Ditarget Rampung Pertengahan 2026, Pembangunan Gedung Sekolah Rakyat Sudah Capai 67 Persen

KENDARI, EDISIINDONESIA.id- Gubernur Sulawesi Tenggara, Andi Sumangerukka, bersama Wali Kota Kendari, Siska Karina Imran, meninjau kemajuan pembangunan gedung permanen Sekolah Rakyat di kawasan Abeli Dalam, Kecamatan Puuwatu, Kota Kendari, pada Selasa (26/5/2026) pukul 20.50 Wita.

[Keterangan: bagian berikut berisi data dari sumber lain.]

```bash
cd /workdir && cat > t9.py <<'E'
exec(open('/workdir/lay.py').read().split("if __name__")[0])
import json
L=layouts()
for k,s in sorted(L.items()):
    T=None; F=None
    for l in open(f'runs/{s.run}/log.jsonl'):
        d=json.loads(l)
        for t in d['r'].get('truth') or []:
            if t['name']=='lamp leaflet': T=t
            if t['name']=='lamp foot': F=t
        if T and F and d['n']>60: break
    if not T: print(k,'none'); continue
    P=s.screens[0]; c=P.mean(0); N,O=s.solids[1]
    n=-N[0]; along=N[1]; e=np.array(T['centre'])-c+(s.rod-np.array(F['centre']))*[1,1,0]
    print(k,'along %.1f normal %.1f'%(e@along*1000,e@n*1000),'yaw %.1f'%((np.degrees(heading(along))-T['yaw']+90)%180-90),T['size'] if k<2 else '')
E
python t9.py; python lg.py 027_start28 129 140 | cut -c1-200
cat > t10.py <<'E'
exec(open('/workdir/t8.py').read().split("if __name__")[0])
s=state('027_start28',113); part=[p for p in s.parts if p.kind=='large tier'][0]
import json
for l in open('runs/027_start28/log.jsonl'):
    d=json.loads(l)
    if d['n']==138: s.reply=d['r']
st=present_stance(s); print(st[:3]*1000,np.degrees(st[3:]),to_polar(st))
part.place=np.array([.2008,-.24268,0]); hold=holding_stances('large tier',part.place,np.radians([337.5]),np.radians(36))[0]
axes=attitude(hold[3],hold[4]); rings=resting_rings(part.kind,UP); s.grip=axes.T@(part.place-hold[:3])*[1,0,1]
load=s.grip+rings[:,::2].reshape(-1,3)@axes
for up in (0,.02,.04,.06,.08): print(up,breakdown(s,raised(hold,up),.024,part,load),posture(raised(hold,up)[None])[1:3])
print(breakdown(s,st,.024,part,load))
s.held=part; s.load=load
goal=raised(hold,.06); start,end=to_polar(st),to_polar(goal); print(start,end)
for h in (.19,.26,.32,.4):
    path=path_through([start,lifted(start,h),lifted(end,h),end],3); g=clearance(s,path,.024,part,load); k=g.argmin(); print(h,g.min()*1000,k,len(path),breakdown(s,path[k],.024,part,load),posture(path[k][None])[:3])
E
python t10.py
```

Kegiatan peninjauan ini dilakukan usai keduanya melihat langsung proses kegiatan belajar mengajar para siswa Sekolah Rakyat di lokasi sementara Sentra Meohai, Kelurahan Lepo-Lepo, Kecamatan Baruga, Kota Kendari.

Berdasarkan laporan di lapangan, pengerjaan gedung permanen Sekolah Rakyat tersebut kini telah mencapai sekitar 67 persen dari keseluruhan rencana pembangunan. Pemerintah menargetkan pembangunan dapat rampung sepenuhnya pada rentang waktu Juli hingga Agustus 2026 mendatang.

Gubernur Andi Sumangerukka menjelaskan bahwa pihaknya terus berupaya mempercepat penyelesaian pembangunan, meskipun masih terdapat kendala berupa keterbatasan jumlah tenaga kerja di lokasi.

“Pekerjaan dilakukan hingga malam hari demi mengejar target yang telah ditetapkan, namun kualitas bangunan tetap menjadi prioritas utama yang tidak boleh dikorbankan,” tegasnya.

Lebih lanjut, Andi Sumangerukka menyebut Sekolah Rakyat sebagai salah satu program strategis pemerintah yang bertujuan memutus mata rantai kemiskinan melalui akses pendidikan gratis berbasis asrama.

Di sekolah ini, para siswa tidak hanya mendapatkan pendidikan formal, tetapi juga pembinaan karakter, layanan kesehatan, serta pembiasaan hidup yang disiplin dan mandiri.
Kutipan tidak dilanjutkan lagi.